O’Brien looked up at the building. “Like me, you live in a boarding house. Where will we put those million people, do you think?”

“Housing will be built, some kinds of apartments, I would guess.”

Whelpley led the way, unlocking the front door, and entering a once stately hall, now stained and marred by time. To the left was what had once been a sitting room, with a cheerful fireplace and a scattering of chairs and tables. To the right was a dining room with a big table surrounded by chairs. This part of the house, at least, had been kept up, although the hall smelled of boiled potatoes and onions and fried meat. Ahead was a broad staircase leading to an upper floor. Up that staircase Whelpley led O’Brien and then, ignoring the smaller staircase leading to the upper floors, he turned right and unlocked a door.

Inside was not simply the single room of most boarding houses but several rooms. Whelpley lit a gas jet to reveal the first of them, a physician’s office with desk and chairs and bookcases, examining table and glass cases filled with instruments and bottles filled with pharmaceuticals, and charts of the human anatomy upon the walls. Beyond, to the right, O’Brien glimpsed what seemed a bedroom; to the left, as Whelpley lit the gas there as well, O’Brien could see a third room fitted out as a kind of laboratory.

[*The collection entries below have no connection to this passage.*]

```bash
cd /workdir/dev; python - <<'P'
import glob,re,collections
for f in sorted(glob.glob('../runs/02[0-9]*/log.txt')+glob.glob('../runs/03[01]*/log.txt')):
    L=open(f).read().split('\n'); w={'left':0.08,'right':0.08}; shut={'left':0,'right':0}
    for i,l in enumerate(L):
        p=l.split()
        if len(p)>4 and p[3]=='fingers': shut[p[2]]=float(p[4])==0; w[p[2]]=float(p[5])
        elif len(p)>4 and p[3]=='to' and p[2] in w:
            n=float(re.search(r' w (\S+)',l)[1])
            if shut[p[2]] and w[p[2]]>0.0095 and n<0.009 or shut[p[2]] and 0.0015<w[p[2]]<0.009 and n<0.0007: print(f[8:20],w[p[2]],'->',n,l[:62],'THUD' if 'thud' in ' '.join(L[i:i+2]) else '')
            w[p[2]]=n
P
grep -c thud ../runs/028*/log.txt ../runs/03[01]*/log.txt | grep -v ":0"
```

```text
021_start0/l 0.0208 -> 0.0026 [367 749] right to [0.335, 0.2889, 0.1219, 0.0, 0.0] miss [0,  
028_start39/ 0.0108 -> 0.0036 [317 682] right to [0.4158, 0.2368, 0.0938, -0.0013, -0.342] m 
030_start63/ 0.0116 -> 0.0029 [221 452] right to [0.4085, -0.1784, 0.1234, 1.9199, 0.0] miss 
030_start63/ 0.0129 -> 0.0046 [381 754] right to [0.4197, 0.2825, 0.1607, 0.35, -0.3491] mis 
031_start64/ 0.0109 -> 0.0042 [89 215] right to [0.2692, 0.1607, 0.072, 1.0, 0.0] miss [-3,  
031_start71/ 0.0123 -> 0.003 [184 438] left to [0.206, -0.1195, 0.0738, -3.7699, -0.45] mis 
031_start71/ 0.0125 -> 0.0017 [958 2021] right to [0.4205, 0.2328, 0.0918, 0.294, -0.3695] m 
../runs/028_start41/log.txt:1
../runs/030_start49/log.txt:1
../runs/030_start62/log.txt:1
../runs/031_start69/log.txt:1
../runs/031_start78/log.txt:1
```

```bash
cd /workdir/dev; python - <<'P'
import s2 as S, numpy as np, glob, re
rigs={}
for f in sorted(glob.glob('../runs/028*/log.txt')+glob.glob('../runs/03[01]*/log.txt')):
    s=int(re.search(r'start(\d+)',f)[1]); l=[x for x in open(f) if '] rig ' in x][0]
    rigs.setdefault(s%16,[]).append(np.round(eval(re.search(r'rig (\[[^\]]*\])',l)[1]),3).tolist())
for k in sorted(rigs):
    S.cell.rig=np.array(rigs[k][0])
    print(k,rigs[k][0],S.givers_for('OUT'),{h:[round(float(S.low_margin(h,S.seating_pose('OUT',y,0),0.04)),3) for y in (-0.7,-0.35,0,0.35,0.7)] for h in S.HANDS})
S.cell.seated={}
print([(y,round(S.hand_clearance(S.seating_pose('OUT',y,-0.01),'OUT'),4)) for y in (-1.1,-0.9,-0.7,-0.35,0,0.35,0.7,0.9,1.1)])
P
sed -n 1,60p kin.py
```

Racks of chemicals filled the walls and experimental tables, equipped with retorts and tubes and bottles of fluid, were arranged neatly about the bare floor.

“You are a scientist as well as a physician,” O’Brien observed. “Now about that claret….”

Whelpley motioned O’Brien into the laboratory. Indicating a stool in front of a bench on which stood some kind of instrument draped with an off-white canvas cover, Whelpley left the room and a few moments later returned, absent his cloak, with a decanter half full of reddish liquid and a couple of tumblers. “Forgive the absence of amenities,” he said. “I don’t entertain in my rooms.” He poured both tumblers half full.

“Nor do any of us unlanded gentry.” O’Brien picked up the glass and sipped it as if judging its age and character. “That is good stuff,” he said, “as good as ever I had in London or Paris.” He drained it in a couple of swallows and held out his glass for a refill.

“First let me show you what I brought you here to see,” Whelpley said. He lifted the cover from the instrument on the table in front of O’Brien. It was a microscope, almost a work of art with a slender brass barrel extending above brass feet, an exquisitely machined knob on the side, and a silvered mirror below. Whelpley lit a small gas jet on the table, took up an eyedropper full of water from a nearby jar, squeezed a drop onto a glass slide, and slipped it into arms just above the mirror. Looking through the eyepiece, he adjusted the mirror and the knob to bring the slide into focus. “Now,” he said, lifting his head and gesturing for O’Brien to take his place.

O’Brien hesitated and then, shrugging, peered into the eyepiece. He raised his head. “I don’t see a thing.”

“Take a moment for your eye to adjust,” Whelpley said. “Just relax. Don’t try to make something happen.”

O’Brien sighed and looked again through the eyepiece. After a moment he twitched and said, “Fascinating!”

“What do you see?”

“Lots of little creatures moving around as if in another world. What is it?”

“That’s a drop of water I got from a nearby well. And those little creatures, or animalcules, are part of the process of life. We drink them. They live within us or they die. They may even make us ill. They share our world, but they—and we—know nothing of the other. Until now.”

Like all active microscopists, I gave my imagination full play. Indeed, it is a common complaint against many such, that they supply the defects of their instruments with the creations of their brains. I imagined depths in Nature which the limited power of my lenses prohibited me from exploring. I lay awake at night constructing imaginary microscopes of immeasurable power, with which I seemed to pierce through all the envelopes of matter down to its original atom.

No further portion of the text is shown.